We have already seen three physical systems that result in interference patterns. While they all result in different patterns, they all function in pretty much the same way: A single wave is broken into multiple in-phase wavelets à la Huygens's principle, and these wavelets interfere with each other after traveling different distances to a position on a screen. Here we will see another interference phenomenon, and this one is also based on two waves traveling different distances, but this comes about due to reflection rather than diffraction.

An important element to this is that waves that strike a surface of a new medium partially reflect and partially transmit. This allows for the possibility that a single incoming wave can result in *two* waves being reflected off a thin, transparent film. Part of the wave reflects off the front surface of the film, and the other part off the rear surface of the film. These two reflected waves both come away from the film in the same direction, but they travel different distances in the process, because one of them traverses the thickness of the film twice, while the other does not. This difference can lead to destructive interference, meaning that *no* light is reflected!

This only scratches the surface of this phenomenon, however, because there are two other very important things going on that we have to take into account. The first of these is that waves which reflect off new media can possibly experience a phase shift of \(\pi\) if they reflect off a medium in which the wave moves more slowly (see Section 1.5 to review this phenomenon). The wave may make a phase shift at the front surface, the rear surface, both, or neither. As the phase difference between the two waves is the only factor that determines whether or not there is destructive interference, knowing whether or not each reflected wave has changed its phase by \(\pi\) is critical.

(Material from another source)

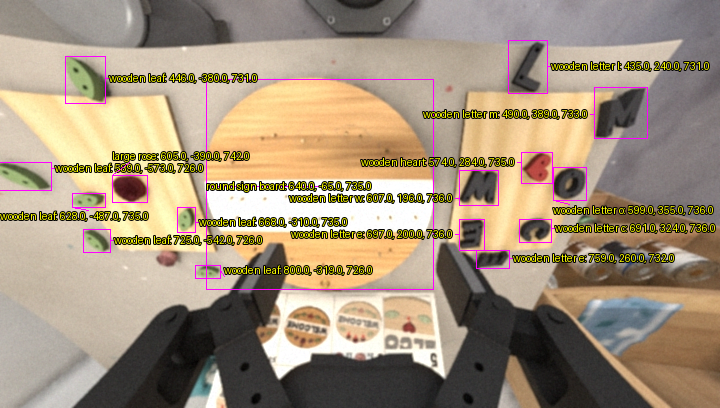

**Figure 3.5.1 – Thin Film Destructive Interference**

In the figure above, part of the incoming wave reflects off the front surface of the transparent film (the red wave), and the rest of it is transmitted into the film, after which it reflects off the rear surface (the blue wave). [*Note that the different colors of these waves are used to distinguish them from each other, not to represent red and blue light – these waves have the same frequencies when they interfere.*] These two waves come out together and interfere, but the red wave has a "head start" both in displacement (the thickness of the film), and in time – it is already propagating left while the incoming wave is still moving right, on its way to the rear surface. Of course, the film thickness can be adjusted to whatever we like, and in this particular case, it is one quarter of a wavelength of the light, which results in the destructive interference, as we can see in multiple ways.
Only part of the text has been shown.